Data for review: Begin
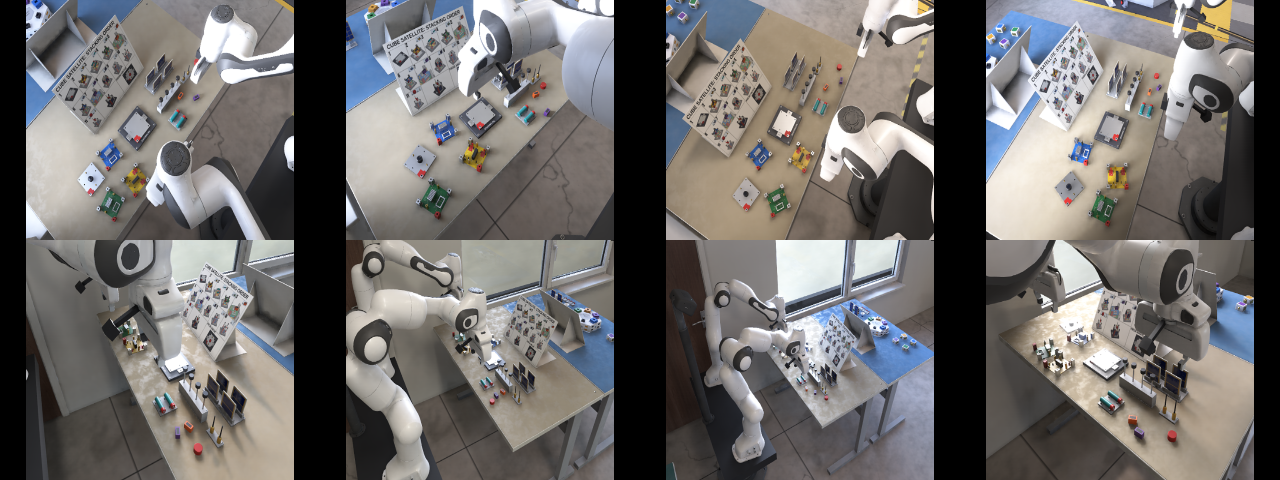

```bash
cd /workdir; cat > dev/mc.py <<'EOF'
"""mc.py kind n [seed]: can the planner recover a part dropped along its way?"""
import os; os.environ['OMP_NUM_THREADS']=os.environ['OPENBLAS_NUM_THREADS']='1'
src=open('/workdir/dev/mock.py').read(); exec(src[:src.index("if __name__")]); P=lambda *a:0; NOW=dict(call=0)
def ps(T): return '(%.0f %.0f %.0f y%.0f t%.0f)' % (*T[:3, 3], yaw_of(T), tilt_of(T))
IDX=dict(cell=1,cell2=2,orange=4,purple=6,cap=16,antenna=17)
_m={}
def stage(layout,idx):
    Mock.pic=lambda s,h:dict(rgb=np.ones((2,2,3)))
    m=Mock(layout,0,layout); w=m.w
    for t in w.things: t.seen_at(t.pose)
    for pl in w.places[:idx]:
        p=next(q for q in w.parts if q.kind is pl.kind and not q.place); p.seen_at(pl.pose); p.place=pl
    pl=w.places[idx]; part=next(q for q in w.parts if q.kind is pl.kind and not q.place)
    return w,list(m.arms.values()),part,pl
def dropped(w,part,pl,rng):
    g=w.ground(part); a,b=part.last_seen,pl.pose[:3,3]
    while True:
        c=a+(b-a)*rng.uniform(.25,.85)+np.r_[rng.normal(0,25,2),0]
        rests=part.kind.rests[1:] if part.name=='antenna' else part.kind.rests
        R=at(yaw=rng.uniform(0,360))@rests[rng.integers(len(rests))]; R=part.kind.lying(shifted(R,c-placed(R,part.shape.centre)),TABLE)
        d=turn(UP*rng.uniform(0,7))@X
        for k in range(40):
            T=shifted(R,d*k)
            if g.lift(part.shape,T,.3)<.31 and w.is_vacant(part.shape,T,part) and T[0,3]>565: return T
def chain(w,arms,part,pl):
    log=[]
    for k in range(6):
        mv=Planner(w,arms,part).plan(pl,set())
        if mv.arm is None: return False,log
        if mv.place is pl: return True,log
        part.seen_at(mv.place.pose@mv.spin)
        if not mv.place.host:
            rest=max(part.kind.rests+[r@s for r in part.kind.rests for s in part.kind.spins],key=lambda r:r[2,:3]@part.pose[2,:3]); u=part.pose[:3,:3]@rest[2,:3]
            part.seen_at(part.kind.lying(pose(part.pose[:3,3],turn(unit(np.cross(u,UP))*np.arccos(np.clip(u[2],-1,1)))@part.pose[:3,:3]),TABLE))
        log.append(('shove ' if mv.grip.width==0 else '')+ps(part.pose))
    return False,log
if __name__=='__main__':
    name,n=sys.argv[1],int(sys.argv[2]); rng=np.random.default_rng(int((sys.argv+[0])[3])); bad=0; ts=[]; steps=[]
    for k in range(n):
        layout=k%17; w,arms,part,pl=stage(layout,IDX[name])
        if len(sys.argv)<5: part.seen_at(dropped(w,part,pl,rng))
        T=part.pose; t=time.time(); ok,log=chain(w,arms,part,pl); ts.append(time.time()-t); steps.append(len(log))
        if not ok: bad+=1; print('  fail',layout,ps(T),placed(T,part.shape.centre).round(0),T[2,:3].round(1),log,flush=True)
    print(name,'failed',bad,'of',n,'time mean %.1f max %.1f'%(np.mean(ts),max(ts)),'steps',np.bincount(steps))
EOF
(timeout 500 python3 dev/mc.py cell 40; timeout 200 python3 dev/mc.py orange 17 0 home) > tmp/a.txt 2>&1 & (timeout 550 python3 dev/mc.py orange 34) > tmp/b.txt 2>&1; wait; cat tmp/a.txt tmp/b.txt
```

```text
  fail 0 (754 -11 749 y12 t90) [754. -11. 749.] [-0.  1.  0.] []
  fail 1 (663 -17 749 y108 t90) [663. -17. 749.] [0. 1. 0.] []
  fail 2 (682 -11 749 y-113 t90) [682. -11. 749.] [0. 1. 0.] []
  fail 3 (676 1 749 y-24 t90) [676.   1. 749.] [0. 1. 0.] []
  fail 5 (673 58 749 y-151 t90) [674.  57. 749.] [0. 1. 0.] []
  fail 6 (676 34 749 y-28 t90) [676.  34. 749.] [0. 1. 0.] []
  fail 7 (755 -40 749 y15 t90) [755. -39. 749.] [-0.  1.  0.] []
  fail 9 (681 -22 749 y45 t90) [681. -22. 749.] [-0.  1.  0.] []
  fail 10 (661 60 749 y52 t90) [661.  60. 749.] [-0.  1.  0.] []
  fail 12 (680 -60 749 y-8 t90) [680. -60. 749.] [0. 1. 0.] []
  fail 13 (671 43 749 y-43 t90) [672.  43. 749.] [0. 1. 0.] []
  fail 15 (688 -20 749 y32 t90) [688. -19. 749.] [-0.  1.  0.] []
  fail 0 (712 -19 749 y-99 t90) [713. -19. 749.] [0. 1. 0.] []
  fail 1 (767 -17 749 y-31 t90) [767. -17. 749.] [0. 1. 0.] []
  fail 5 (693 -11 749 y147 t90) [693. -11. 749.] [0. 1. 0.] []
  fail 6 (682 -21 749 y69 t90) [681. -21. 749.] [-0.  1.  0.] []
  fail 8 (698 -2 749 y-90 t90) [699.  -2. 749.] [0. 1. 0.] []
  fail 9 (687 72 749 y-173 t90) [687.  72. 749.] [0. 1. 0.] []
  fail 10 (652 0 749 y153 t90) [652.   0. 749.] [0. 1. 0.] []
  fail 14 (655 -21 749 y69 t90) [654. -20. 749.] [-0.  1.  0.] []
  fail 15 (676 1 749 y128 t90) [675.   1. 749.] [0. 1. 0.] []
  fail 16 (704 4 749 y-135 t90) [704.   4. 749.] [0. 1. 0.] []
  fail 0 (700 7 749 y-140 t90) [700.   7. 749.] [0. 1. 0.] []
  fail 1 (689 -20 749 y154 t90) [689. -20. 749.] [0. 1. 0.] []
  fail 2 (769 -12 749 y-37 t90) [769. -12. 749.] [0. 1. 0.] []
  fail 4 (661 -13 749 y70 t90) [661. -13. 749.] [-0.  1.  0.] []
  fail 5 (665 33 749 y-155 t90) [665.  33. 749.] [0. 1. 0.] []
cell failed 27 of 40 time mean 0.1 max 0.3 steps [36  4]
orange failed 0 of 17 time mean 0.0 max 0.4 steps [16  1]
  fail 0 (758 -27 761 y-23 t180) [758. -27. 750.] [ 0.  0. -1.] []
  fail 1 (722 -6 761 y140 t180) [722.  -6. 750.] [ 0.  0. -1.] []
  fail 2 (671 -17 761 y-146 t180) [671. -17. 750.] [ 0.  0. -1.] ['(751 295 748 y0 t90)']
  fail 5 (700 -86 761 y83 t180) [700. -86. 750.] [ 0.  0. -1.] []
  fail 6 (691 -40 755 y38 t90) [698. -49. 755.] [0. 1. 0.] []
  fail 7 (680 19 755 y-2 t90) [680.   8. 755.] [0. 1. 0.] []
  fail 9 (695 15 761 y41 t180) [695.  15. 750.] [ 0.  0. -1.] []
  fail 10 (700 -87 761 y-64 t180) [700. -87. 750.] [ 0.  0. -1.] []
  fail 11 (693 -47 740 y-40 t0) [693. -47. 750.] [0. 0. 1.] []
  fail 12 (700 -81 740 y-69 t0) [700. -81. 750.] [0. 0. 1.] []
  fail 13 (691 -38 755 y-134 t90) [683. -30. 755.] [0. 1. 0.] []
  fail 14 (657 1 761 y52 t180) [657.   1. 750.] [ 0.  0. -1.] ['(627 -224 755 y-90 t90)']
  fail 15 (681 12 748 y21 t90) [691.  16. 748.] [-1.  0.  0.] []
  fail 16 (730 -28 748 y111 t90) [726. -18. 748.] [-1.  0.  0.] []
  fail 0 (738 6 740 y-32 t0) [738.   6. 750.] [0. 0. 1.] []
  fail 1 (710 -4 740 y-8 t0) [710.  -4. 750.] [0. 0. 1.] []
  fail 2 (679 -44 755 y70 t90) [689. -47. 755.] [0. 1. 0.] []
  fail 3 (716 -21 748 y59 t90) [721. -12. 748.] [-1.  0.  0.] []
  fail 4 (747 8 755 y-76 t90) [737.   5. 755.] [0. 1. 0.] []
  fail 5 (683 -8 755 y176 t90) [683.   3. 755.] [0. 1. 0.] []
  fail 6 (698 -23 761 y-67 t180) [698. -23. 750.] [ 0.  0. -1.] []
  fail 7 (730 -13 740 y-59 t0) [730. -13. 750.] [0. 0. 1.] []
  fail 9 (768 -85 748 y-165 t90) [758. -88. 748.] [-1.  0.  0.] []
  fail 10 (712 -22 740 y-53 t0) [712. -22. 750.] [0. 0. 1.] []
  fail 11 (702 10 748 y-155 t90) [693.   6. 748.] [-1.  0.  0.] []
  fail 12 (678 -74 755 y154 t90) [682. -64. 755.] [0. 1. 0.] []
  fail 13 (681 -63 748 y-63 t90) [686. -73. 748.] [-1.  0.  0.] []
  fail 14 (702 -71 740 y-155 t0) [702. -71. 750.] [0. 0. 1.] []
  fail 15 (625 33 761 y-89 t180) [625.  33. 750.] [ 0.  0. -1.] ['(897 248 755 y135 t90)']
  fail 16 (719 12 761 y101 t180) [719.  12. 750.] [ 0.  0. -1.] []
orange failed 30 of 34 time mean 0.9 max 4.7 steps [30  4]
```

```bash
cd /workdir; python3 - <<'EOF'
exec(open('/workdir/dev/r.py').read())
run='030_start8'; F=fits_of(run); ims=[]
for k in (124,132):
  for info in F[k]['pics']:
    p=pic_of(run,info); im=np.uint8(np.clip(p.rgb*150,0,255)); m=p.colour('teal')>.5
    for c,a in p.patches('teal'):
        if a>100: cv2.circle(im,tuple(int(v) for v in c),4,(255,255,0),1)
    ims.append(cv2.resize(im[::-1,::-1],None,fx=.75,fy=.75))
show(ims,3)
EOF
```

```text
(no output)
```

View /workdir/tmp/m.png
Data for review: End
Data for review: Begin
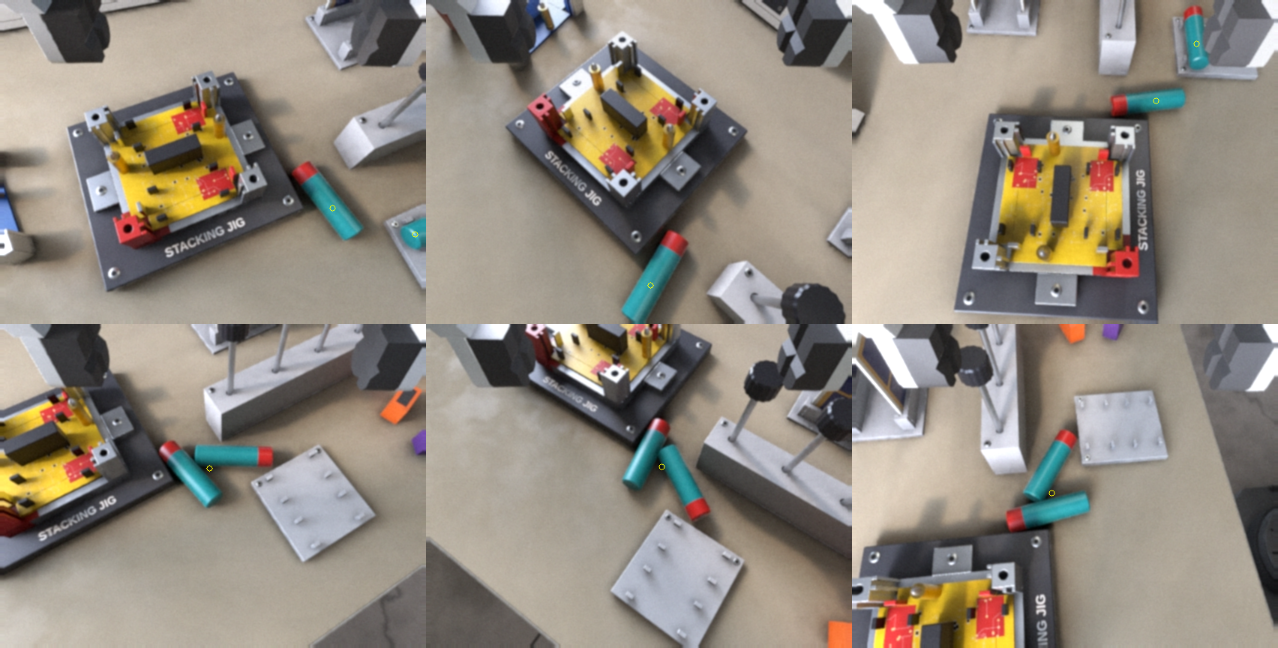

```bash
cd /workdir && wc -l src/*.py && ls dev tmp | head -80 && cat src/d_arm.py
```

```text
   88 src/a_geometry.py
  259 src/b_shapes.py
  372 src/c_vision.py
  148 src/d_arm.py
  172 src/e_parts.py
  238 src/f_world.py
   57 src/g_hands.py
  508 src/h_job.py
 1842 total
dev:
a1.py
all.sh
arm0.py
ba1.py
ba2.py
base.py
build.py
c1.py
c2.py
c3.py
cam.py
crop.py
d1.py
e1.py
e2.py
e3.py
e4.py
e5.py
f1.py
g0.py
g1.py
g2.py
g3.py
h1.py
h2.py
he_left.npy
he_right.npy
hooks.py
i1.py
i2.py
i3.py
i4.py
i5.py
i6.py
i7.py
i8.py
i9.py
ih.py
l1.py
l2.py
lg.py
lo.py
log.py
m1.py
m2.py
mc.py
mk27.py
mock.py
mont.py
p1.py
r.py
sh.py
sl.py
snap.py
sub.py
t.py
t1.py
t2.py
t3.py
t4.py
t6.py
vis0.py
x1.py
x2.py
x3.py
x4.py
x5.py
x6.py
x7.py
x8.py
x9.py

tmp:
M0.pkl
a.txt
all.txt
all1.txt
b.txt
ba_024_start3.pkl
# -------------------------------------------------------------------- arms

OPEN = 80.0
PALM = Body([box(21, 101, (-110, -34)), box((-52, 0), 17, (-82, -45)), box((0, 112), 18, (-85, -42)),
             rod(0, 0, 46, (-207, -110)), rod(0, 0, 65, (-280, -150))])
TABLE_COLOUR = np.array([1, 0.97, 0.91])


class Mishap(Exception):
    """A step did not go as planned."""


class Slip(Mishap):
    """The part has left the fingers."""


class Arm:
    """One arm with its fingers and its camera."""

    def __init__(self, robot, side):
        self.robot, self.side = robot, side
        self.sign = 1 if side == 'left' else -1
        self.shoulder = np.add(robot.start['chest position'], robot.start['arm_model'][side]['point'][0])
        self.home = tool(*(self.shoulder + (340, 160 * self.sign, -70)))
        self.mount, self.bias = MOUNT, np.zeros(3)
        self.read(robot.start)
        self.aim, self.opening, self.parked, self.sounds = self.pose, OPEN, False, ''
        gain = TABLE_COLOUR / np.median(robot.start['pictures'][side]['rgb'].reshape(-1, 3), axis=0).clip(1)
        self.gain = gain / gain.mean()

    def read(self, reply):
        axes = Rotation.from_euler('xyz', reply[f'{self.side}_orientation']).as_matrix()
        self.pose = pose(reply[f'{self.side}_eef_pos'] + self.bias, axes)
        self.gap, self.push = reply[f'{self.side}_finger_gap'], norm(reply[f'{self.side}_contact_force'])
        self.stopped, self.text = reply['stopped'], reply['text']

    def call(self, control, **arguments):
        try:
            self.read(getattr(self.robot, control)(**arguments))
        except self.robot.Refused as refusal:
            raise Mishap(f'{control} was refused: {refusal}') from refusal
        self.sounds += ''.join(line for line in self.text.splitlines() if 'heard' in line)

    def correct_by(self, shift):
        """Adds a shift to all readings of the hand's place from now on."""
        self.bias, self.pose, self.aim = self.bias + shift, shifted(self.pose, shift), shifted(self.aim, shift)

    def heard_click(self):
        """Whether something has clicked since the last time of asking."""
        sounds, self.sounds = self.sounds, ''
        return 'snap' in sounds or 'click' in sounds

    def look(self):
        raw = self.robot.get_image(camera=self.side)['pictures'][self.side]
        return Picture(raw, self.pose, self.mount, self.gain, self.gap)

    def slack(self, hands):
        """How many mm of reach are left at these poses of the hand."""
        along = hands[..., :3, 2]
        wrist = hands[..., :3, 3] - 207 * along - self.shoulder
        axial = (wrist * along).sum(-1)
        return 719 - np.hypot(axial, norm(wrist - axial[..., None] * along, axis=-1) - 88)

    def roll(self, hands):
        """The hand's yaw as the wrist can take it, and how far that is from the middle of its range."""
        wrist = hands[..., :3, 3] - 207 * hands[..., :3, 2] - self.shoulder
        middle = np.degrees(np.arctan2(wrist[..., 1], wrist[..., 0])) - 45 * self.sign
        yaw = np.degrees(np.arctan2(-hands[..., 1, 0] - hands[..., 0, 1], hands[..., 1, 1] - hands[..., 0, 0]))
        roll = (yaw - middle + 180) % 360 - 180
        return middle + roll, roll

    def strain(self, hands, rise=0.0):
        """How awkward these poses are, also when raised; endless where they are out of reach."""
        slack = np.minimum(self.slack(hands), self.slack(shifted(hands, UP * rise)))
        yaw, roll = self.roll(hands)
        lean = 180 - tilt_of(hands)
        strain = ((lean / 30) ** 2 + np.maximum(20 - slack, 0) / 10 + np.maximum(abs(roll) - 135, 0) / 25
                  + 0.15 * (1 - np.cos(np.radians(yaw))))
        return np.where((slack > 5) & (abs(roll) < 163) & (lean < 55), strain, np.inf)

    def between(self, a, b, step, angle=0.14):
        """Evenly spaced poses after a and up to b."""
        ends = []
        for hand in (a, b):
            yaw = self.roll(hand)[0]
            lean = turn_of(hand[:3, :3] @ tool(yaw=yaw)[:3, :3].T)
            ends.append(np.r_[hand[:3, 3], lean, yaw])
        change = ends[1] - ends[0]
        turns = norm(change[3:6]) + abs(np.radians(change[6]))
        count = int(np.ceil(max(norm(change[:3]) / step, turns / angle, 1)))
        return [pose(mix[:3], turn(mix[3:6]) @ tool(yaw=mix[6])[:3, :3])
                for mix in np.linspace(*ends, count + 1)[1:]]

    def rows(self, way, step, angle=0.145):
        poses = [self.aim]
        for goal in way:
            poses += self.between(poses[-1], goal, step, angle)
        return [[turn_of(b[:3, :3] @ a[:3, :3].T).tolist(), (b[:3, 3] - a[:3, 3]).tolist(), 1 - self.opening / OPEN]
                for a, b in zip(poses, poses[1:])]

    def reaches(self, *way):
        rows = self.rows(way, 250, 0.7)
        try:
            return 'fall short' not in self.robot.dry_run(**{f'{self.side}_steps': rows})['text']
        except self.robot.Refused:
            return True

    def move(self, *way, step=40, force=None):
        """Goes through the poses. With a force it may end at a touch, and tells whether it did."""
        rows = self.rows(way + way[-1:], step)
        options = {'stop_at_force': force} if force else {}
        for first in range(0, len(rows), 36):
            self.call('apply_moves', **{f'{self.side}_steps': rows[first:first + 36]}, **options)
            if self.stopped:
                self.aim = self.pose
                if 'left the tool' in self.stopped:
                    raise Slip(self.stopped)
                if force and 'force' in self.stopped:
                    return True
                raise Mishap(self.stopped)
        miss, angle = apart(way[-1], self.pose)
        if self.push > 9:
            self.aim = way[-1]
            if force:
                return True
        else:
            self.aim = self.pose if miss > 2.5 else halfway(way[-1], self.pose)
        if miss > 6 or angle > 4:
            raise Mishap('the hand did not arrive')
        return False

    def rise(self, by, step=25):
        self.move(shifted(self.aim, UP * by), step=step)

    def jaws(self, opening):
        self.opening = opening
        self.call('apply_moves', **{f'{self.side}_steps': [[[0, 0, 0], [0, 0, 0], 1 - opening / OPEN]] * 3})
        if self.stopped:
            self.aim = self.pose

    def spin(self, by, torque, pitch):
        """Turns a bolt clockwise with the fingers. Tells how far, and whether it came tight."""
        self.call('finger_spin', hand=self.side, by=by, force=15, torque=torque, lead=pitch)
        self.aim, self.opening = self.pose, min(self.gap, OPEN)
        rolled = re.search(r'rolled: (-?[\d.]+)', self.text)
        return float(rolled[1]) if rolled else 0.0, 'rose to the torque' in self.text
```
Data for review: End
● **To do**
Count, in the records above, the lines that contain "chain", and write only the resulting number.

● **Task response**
2